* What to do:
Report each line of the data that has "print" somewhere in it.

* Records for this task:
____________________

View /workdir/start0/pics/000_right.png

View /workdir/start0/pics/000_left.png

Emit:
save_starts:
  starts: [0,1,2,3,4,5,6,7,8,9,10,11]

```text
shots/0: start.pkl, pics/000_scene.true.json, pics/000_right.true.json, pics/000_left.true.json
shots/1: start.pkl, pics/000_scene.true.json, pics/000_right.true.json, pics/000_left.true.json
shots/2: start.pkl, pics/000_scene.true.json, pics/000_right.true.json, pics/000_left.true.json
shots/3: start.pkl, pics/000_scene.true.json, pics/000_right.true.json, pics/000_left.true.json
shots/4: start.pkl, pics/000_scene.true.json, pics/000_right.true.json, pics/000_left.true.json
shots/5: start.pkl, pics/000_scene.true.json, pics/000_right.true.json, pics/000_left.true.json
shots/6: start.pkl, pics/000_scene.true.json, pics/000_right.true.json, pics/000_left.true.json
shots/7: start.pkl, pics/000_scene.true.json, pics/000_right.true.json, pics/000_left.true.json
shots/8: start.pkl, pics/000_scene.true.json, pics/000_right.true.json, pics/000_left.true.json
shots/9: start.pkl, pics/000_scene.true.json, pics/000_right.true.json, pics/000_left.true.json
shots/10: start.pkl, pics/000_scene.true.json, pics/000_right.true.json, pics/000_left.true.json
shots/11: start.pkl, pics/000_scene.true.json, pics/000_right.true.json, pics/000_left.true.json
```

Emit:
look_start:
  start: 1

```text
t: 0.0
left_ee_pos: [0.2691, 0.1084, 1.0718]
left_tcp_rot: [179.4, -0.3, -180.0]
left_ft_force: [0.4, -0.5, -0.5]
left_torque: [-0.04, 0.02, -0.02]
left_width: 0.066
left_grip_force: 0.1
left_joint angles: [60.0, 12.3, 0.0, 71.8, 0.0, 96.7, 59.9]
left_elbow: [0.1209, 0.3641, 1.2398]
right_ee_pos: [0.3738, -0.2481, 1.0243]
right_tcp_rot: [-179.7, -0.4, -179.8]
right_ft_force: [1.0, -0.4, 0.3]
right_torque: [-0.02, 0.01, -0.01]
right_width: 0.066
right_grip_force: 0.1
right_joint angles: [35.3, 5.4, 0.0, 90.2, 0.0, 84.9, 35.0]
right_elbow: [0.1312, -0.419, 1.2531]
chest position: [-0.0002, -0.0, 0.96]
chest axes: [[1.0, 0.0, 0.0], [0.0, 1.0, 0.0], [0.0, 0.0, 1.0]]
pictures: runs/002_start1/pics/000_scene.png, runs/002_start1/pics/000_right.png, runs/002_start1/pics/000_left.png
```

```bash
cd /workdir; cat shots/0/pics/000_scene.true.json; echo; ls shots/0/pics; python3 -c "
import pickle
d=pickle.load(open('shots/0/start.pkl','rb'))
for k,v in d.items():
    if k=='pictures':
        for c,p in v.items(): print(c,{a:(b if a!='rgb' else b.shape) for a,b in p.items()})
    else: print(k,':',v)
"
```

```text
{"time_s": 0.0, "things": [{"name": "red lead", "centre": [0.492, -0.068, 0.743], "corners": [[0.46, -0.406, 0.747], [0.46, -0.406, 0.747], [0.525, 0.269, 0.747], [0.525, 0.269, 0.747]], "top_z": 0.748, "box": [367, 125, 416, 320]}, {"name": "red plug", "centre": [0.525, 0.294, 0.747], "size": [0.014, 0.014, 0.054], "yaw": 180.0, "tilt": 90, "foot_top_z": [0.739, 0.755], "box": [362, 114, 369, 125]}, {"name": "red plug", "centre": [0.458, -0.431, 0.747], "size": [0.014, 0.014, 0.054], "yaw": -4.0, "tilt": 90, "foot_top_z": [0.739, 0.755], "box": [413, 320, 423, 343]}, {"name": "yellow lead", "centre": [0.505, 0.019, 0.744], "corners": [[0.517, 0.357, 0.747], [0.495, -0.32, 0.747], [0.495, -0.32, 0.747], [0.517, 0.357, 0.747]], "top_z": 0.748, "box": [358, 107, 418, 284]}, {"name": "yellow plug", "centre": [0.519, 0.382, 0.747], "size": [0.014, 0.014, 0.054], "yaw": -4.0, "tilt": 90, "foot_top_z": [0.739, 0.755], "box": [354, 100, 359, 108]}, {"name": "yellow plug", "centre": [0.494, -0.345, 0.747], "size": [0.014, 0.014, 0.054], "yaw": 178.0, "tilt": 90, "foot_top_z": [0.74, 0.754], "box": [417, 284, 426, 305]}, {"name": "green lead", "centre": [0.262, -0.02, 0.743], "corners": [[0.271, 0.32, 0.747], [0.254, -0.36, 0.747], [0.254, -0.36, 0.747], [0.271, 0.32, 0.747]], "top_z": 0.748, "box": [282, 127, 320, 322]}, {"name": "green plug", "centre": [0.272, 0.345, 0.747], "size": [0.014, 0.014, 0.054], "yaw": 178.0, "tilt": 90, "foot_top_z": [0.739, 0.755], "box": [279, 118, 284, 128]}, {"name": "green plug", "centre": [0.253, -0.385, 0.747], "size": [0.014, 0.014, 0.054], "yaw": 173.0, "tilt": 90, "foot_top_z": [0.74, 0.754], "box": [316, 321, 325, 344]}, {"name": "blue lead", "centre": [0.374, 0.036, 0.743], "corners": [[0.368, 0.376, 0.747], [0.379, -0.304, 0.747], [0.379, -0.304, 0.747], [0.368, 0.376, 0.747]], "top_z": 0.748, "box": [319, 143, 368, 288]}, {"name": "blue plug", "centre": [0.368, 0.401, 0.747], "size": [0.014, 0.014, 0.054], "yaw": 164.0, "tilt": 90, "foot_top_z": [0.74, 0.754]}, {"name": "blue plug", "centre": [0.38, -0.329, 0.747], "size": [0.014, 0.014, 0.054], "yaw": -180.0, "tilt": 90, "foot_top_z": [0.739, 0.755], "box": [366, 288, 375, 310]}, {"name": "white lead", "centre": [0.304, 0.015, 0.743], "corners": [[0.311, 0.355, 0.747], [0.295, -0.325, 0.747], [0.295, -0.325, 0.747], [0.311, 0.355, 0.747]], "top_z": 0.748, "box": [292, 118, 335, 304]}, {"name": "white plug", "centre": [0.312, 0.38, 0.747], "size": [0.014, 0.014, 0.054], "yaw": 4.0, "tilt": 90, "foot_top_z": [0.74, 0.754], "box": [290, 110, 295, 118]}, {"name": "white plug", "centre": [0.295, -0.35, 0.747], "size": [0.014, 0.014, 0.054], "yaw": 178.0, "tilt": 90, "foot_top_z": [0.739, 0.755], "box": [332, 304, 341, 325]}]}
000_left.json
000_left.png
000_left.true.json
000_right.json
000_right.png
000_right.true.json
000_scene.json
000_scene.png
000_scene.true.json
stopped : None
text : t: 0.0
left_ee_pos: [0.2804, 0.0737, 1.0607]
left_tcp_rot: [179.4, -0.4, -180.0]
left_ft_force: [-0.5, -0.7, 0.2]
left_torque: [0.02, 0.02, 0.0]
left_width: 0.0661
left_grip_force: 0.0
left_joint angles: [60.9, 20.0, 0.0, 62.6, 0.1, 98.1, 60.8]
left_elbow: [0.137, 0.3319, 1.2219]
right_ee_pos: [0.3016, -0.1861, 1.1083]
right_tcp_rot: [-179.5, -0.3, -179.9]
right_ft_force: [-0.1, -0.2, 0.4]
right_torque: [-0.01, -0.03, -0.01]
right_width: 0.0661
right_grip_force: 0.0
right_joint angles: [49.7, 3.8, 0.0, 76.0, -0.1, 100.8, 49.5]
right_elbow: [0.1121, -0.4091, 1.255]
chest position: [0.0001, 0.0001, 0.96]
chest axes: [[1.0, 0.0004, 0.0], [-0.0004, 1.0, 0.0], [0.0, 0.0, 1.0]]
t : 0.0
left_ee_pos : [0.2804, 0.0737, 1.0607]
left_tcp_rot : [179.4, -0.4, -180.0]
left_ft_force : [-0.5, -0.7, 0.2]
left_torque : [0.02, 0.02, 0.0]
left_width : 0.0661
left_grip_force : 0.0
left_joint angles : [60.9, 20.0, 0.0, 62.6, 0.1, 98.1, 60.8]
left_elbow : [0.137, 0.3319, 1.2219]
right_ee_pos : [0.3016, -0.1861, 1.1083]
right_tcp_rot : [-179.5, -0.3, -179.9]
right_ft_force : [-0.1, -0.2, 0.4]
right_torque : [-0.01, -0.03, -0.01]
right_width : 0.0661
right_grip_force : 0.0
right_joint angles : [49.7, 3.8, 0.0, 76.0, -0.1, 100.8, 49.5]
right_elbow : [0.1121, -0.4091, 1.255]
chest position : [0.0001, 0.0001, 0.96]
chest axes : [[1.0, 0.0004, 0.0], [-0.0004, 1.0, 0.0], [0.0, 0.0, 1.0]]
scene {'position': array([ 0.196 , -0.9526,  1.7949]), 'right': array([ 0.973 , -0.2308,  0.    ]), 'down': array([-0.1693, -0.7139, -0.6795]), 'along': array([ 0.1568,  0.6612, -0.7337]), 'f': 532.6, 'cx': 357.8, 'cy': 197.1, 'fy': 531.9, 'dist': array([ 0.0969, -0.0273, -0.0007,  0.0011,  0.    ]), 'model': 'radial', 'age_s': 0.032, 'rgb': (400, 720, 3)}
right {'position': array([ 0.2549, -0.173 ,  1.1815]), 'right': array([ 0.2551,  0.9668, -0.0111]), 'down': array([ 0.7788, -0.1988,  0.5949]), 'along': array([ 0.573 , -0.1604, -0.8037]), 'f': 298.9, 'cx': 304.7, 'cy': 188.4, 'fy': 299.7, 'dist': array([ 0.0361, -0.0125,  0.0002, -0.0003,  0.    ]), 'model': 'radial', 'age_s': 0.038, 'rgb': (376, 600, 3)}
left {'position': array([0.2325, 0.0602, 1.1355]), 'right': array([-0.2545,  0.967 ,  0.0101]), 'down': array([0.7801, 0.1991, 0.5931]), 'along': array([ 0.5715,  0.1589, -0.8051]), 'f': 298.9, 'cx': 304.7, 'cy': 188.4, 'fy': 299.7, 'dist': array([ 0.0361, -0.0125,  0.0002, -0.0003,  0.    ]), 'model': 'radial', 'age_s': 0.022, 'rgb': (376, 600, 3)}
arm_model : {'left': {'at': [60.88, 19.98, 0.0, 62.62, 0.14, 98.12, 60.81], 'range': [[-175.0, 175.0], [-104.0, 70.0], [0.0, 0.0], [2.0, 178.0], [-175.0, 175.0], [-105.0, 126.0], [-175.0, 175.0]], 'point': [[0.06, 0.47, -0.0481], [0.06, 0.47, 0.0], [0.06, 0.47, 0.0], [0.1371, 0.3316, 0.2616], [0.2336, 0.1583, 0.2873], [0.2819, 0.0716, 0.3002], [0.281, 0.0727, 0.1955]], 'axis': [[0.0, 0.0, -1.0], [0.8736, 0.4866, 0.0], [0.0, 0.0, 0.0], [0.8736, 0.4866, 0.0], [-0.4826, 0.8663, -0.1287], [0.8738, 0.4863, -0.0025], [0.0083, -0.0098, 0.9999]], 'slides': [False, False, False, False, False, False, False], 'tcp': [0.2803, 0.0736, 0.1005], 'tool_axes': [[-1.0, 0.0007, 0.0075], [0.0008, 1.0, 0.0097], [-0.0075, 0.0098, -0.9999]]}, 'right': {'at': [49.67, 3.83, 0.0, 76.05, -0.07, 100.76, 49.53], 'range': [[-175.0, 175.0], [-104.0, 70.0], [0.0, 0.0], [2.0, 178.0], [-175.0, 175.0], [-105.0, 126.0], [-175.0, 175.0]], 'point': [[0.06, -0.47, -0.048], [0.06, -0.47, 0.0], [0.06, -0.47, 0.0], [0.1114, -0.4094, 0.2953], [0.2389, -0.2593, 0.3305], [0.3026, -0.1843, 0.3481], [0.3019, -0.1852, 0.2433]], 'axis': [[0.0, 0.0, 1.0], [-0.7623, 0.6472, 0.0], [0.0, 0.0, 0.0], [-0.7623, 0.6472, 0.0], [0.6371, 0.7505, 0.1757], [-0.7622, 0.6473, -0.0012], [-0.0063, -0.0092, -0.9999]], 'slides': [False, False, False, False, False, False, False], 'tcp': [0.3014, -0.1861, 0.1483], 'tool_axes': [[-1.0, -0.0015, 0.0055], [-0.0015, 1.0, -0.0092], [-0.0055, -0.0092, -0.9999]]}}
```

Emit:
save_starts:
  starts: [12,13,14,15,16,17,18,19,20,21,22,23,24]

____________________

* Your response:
        for c,p in v.items(): print(c,{a:(b if a!='rgb' else b.shape) for a,b in p.items()})
    else: print(k,':',v)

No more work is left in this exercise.